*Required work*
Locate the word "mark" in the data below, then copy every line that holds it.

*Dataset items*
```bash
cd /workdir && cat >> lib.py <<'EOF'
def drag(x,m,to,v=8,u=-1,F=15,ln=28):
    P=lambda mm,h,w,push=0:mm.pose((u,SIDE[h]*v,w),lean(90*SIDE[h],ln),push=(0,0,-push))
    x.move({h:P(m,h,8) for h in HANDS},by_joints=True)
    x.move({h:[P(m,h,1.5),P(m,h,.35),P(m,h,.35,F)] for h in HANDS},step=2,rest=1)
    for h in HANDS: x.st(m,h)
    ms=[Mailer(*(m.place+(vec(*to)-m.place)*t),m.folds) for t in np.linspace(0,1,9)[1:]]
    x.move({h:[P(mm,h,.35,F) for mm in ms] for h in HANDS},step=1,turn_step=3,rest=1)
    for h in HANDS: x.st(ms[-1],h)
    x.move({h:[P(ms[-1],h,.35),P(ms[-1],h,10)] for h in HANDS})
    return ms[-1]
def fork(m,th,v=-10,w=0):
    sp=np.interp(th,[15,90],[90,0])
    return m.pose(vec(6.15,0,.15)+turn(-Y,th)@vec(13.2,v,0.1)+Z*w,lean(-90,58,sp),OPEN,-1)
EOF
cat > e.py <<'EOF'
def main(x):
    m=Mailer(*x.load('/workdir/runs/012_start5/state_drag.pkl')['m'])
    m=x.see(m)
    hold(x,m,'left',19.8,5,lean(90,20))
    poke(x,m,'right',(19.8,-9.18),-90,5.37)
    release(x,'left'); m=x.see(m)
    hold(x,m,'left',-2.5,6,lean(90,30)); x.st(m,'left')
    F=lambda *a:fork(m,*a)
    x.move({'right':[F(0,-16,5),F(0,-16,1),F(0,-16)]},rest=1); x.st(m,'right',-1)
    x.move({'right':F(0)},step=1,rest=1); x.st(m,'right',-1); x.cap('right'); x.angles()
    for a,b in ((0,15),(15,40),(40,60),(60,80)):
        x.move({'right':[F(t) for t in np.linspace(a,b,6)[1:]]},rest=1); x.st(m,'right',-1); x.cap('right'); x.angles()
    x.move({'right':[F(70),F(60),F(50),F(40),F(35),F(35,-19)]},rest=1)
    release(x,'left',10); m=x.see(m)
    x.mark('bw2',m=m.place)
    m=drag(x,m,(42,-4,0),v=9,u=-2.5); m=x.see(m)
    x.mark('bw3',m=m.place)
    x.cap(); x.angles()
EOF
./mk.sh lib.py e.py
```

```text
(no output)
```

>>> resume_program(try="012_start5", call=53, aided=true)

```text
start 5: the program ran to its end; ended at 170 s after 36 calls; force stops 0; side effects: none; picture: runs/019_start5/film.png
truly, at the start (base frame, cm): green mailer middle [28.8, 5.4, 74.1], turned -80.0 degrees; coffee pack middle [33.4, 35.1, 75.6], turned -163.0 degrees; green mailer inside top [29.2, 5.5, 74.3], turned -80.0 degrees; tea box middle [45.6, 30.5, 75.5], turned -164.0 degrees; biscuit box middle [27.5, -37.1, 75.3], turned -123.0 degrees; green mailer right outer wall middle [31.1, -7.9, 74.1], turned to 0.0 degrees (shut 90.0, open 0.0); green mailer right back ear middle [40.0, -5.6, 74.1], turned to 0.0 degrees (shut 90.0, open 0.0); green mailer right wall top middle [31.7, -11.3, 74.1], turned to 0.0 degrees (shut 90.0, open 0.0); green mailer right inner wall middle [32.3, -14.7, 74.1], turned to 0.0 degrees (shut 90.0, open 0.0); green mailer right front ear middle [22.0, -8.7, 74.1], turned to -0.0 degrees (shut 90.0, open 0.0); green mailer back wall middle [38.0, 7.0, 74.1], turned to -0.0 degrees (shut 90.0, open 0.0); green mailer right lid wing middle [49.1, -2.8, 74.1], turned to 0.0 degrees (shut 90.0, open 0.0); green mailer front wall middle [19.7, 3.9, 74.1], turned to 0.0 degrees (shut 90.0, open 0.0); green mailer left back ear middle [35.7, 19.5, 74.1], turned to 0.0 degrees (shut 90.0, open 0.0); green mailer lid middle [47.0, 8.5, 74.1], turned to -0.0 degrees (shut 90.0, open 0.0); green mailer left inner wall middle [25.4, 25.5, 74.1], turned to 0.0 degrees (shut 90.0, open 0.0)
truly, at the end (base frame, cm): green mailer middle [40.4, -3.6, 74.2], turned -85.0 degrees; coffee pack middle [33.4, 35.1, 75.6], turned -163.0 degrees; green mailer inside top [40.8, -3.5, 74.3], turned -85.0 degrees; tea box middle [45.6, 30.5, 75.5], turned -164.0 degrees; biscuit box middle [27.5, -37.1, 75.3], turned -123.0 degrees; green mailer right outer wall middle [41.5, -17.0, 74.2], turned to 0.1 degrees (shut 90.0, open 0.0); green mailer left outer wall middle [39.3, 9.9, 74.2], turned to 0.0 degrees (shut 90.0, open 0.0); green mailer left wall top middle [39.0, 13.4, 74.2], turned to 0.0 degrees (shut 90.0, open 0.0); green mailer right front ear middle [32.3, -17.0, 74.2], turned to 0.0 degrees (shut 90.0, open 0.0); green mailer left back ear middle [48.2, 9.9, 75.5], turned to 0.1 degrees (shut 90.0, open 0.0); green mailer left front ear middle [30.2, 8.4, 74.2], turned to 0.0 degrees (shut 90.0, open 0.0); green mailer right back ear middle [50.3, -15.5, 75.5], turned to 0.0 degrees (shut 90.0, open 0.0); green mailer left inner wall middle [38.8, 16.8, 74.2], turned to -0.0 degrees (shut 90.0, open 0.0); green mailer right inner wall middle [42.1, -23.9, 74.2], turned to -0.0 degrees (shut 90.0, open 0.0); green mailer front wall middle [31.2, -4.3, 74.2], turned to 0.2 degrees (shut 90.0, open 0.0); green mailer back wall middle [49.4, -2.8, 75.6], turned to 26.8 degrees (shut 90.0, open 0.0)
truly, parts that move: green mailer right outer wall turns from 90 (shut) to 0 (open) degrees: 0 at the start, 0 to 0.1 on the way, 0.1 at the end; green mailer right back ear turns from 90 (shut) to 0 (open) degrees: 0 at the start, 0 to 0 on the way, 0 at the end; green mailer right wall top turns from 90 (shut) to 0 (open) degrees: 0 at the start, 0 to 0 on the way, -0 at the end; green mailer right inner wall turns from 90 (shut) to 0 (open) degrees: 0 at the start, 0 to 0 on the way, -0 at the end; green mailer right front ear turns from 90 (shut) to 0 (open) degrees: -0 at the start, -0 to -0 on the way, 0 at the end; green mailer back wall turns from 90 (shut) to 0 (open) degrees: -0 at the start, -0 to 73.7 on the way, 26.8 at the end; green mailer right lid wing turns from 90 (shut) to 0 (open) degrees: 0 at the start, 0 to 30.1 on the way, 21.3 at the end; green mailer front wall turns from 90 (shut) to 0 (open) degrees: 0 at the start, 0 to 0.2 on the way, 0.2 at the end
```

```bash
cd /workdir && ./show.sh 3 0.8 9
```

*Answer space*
    x.mark('bw2',m=m.place)
    x.mark('bw3',m=m.place)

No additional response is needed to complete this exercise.